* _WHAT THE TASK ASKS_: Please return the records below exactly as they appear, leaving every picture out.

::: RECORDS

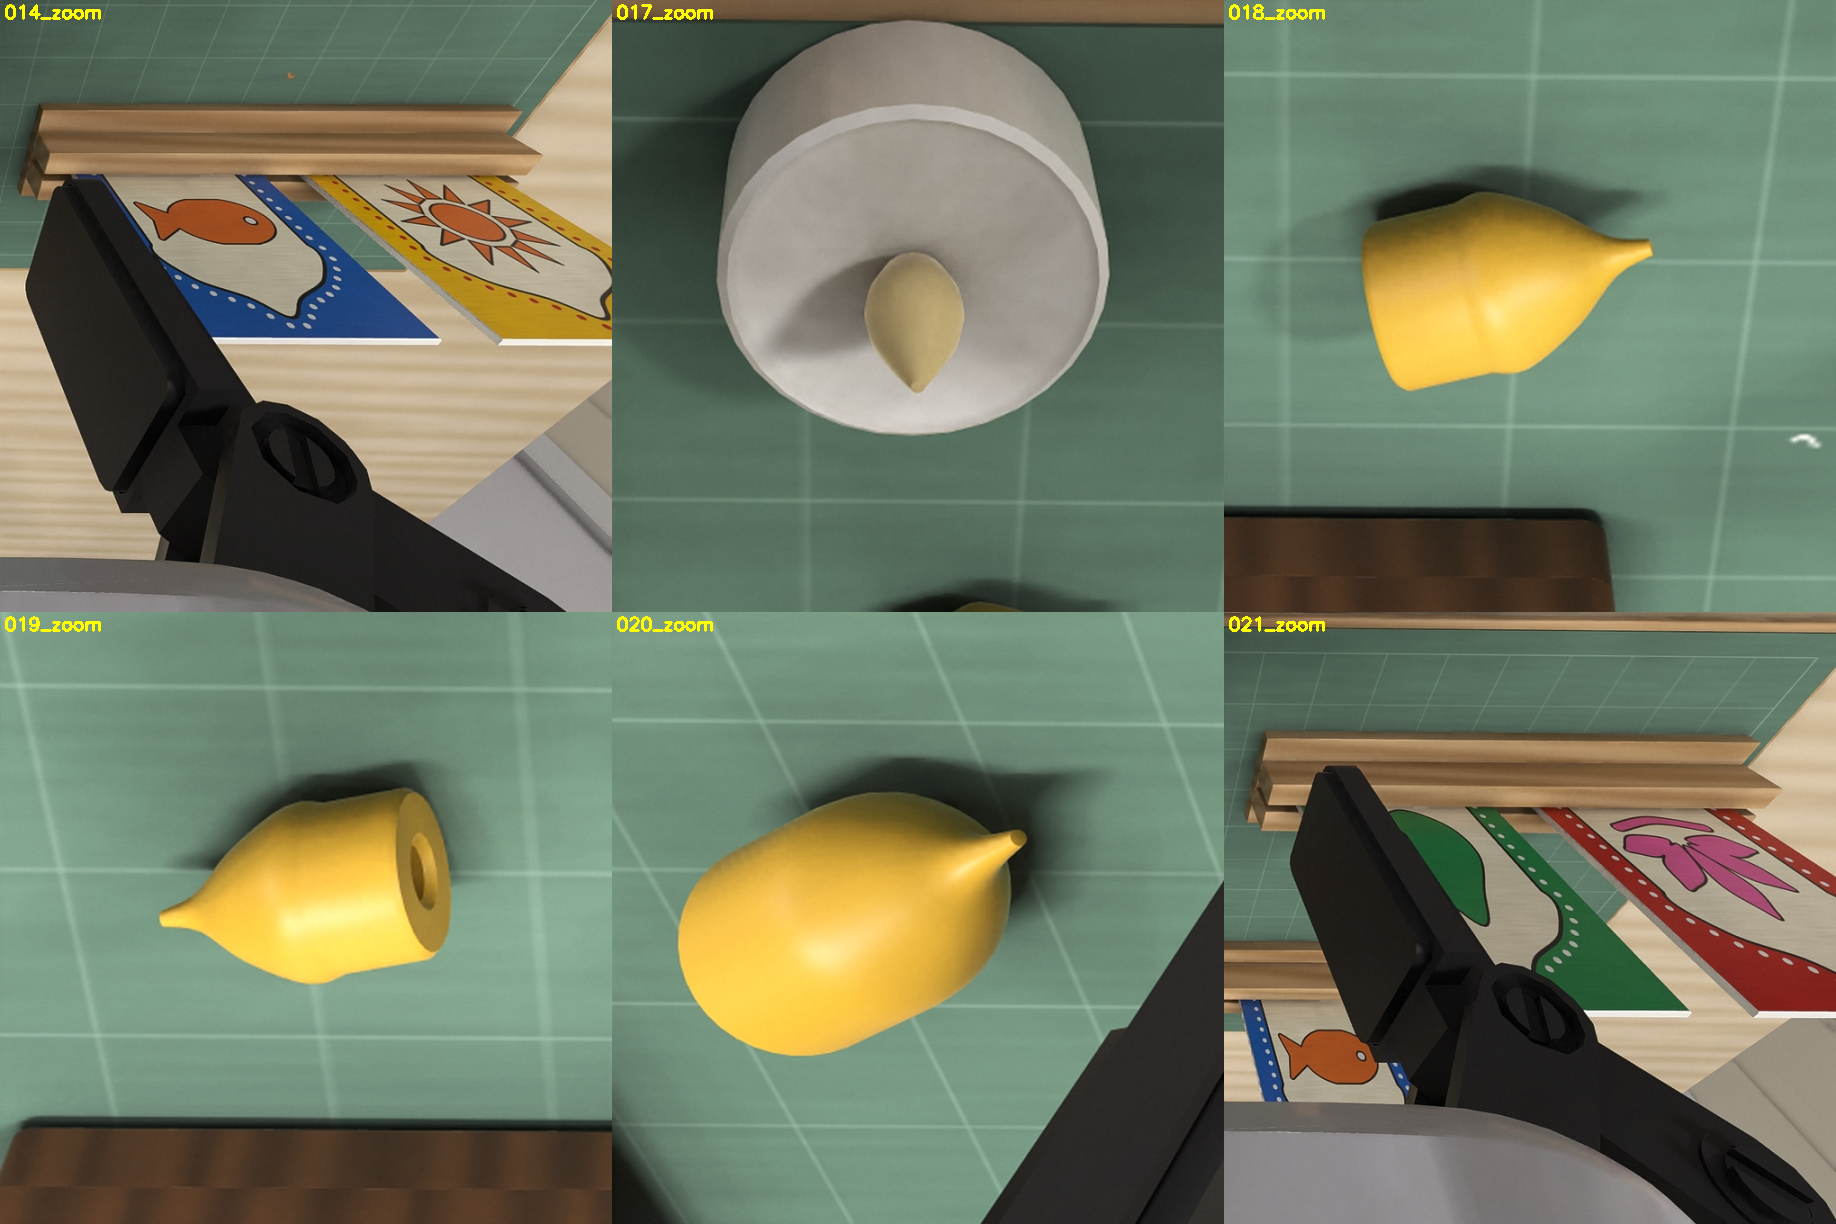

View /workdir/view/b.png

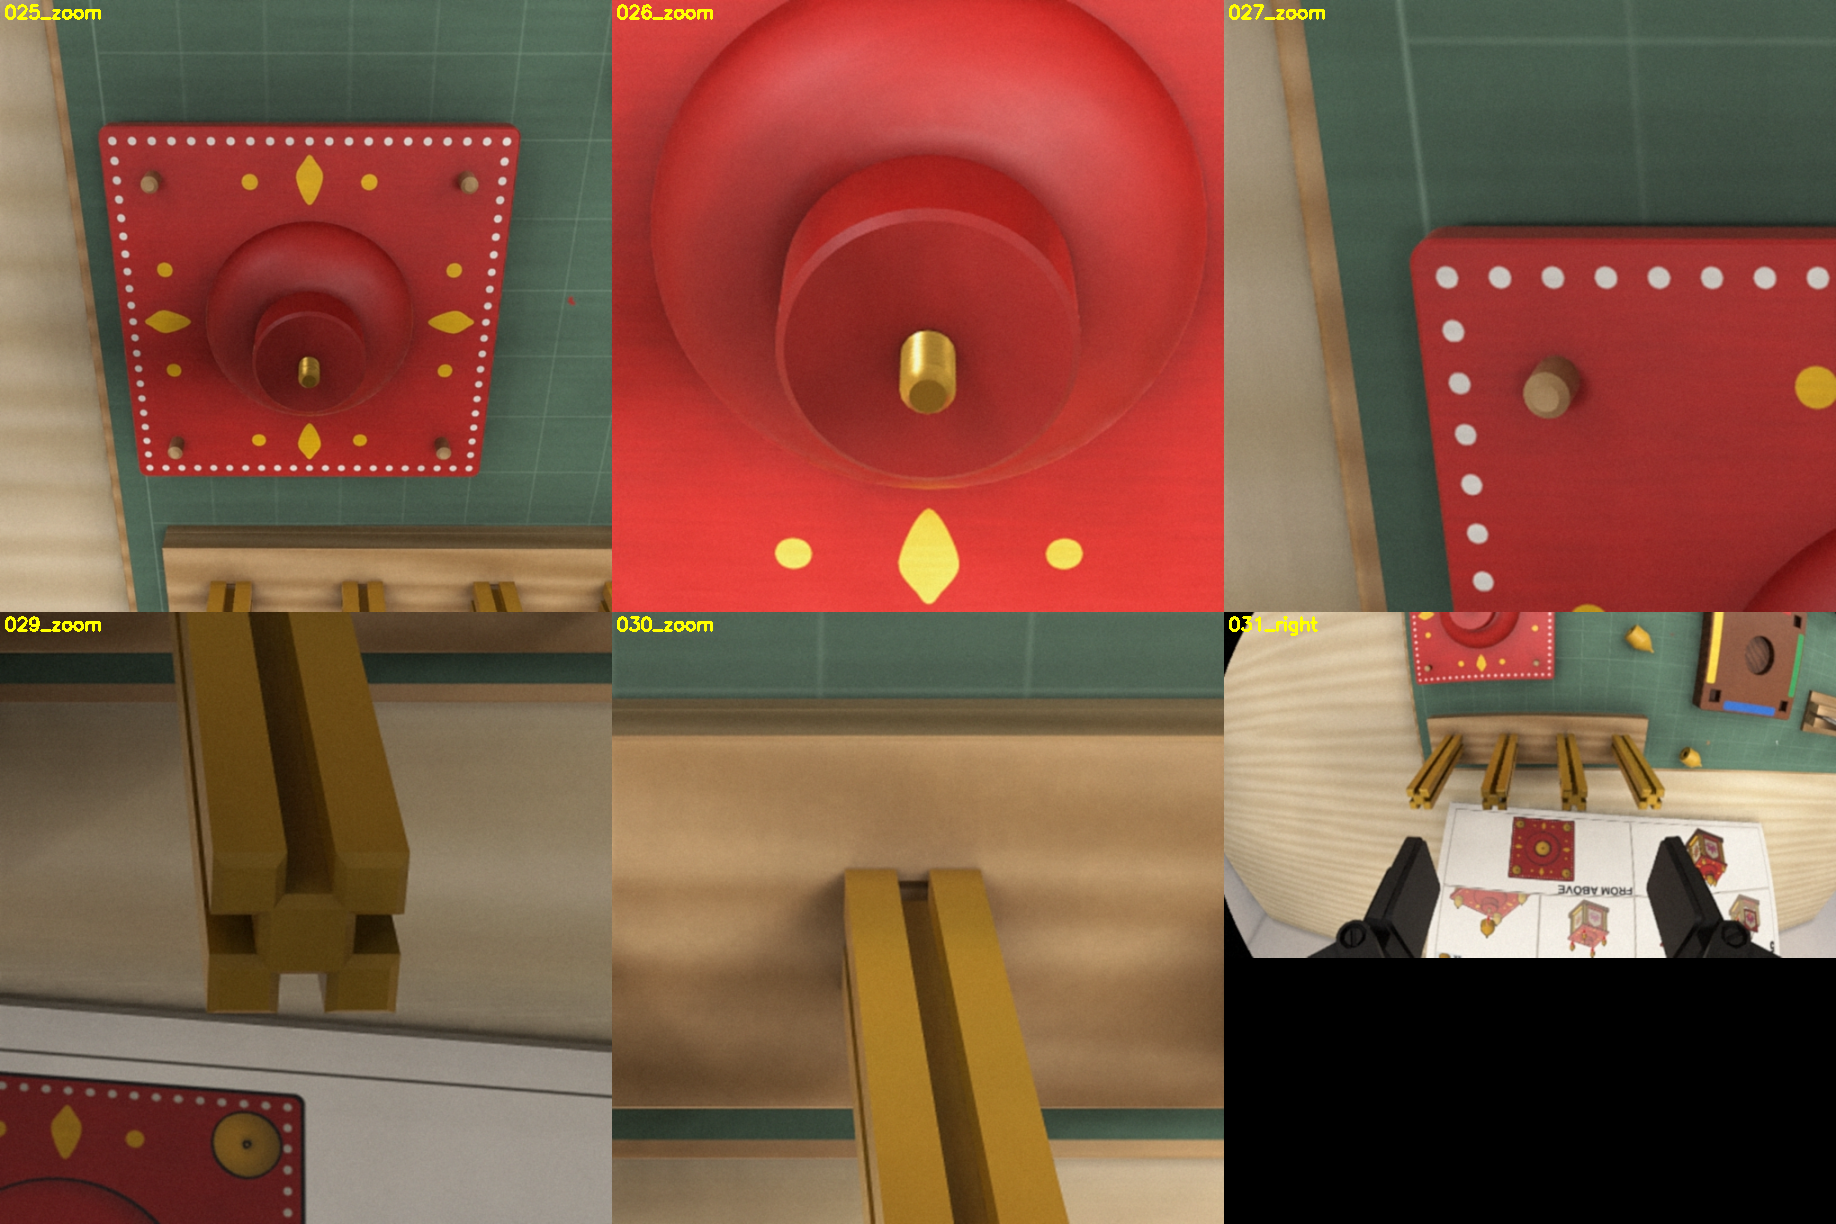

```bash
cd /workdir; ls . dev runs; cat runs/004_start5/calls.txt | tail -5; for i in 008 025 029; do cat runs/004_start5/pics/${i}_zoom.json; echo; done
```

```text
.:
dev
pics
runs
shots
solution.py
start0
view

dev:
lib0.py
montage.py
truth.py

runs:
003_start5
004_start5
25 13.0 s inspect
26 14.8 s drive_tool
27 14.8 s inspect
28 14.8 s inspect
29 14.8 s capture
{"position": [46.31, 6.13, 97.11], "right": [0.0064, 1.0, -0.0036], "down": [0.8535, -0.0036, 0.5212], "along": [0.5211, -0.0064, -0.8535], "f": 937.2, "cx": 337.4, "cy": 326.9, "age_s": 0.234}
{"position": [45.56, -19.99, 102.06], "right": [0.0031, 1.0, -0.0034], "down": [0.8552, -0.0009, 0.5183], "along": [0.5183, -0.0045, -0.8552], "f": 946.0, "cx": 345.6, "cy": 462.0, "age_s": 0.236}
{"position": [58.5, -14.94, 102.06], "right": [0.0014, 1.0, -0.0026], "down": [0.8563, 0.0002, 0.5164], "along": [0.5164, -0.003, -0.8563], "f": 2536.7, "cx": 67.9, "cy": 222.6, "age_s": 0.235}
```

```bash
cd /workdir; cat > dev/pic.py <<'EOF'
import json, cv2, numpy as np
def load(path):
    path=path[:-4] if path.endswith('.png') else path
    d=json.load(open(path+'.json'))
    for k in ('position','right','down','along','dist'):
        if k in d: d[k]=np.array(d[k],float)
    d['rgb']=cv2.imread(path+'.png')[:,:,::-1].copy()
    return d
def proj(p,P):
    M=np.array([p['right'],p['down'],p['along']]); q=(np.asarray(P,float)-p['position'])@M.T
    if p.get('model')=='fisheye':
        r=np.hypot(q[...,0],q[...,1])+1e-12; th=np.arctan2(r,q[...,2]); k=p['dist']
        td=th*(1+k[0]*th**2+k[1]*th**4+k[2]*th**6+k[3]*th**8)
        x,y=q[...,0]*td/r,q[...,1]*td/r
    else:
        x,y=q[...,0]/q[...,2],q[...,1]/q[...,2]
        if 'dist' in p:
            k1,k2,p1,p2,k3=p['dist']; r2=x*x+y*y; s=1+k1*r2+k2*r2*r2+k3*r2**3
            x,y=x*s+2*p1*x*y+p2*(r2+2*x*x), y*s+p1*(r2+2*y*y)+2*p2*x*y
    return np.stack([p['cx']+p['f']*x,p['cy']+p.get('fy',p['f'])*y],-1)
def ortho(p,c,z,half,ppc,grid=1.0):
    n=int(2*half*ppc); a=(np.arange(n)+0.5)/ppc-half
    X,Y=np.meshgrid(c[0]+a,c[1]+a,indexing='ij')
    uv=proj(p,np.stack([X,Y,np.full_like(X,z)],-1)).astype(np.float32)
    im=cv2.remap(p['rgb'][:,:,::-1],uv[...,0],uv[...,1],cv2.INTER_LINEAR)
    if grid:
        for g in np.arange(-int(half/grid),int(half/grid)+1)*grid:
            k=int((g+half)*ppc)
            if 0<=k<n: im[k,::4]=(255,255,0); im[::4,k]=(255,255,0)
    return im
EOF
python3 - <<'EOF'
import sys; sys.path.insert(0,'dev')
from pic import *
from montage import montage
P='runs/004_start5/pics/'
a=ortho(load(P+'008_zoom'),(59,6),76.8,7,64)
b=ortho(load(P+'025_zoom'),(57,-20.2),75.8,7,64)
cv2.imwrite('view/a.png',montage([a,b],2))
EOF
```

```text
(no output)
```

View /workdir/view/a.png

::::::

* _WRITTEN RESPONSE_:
View /workdir/view/b.png


```bash
cd /workdir; ls . dev runs; cat runs/004_start5/calls.txt | tail -5; for i in 008 025 029; do cat runs/004_start5/pics/${i}_zoom.json; echo; done
```

```text
.:
dev
pics
runs
shots
solution.py
start0
view

dev:
lib0.py
montage.py
truth.py

runs:
003_start5
004_start5
25 13.0 s inspect
26 14.8 s drive_tool
27 14.8 s inspect
28 14.8 s inspect
29 14.8 s capture
{"position": [46.31, 6.13, 97.11], "right": [0.0064, 1.0, -0.0036], "down": [0.8535, -0.0036, 0.5212], "along": [0.5211, -0.0064, -0.8535], "f": 937.2, "cx": 337.4, "cy": 326.9, "age_s": 0.234}
{"position": [45.56, -19.99, 102.06], "right": [0.0031, 1.0, -0.0034], "down": [0.8552, -0.0009, 0.5183], "along": [0.5183, -0.0045, -0.8552], "f": 946.0, "cx": 345.6, "cy": 462.0, "age_s": 0.236}
{"position": [58.5, -14.94, 102.06], "right": [0.0014, 1.0, -0.0026], "down": [0.8563, 0.0002, 0.5164], "along": [0.5164, -0.003, -0.8563], "f": 2536.7, "cx": 67.9, "cy": 222.6, "age_s": 0.235}
```

```bash
cd /workdir; cat > dev/pic.py <<'EOF'
import json, cv2, numpy as np
def load(path):
    path=path[:-4] if path.endswith('.png') else path
    d=json.load(open(path+'.json'))
    for k in ('position','right','down','along','dist'):
        if k in d: d[k]=np.array(d[k],float)
    d['rgb']=cv2.imread(path+'.png')[:,:,::-1].copy()
    return d
def proj(p,P):
    M=np.array([p['right'],p['down'],p['along']]); q=(np.asarray(P,float)-p['position'])@M.T
    if p.get('model')=='fisheye':
        r=np.hypot(q[...,0],q[...,1])+1e-12; th=np.arctan2(r,q[...,2]); k=p['dist']
        td=th*(1+k[0]*th**2+k[1]*th**4+k[2]*th**6+k[3]*th**8)
        x,y=q[...,0]*td/r,q[...,1]*td/r
    else:
        x,y=q[...,0]/q[...,2],q[...,1]/q[...,2]
        if 'dist' in p:
            k1,k2,p1,p2,k3=p['dist']; r2=x*x+y*y; s=1+k1*r2+k2*r2*r2+k3*r2**3
            x,y=x*s+2*p1*x*y+p2*(r2+2*x*x), y*s+p1*(r2+2*y*y)+2*p2*x*y
    return np.stack([p['cx']+p['f']*x,p['cy']+p.get('fy',p['f'])*y],-1)
def ortho(p,c,z,half,ppc,grid=1.0):
    n=int(2*half*ppc); a=(np.arange(n)+0.5)/ppc-half
    X,Y=np.meshgrid(c[0]+a,c[1]+a,indexing='ij')
    uv=proj(p,np.stack([X,Y,np.full_like(X,z)],-1)).astype(np.float32)
    im=cv2.remap(p['rgb'][:,:,::-1],uv[...,0],uv[...,1],cv2.INTER_LINEAR)
    if grid:
        for g in np.arange(-int(half/grid),int(half/grid)+1)*grid:
            k=int((g+half)*ppc)
            if 0<=k<n: im[k,::4]=(255,255,0); im[::4,k]=(255,255,0)
    return im
EOF
python3 - <<'EOF'
import sys; sys.path.insert(0,'dev')
from pic import *
from montage import montage
P='runs/004_start5/pics/'
a=ortho(load(P+'008_zoom'),(59,6),76.8,7,64)
b=ortho(load(P+'025_zoom'),(57,-20.2),75.8,7,64)
cv2.imwrite('view/a.png',montage([a,b],2))
EOF
```

```text
(no output)
```

View /workdir/view/a.png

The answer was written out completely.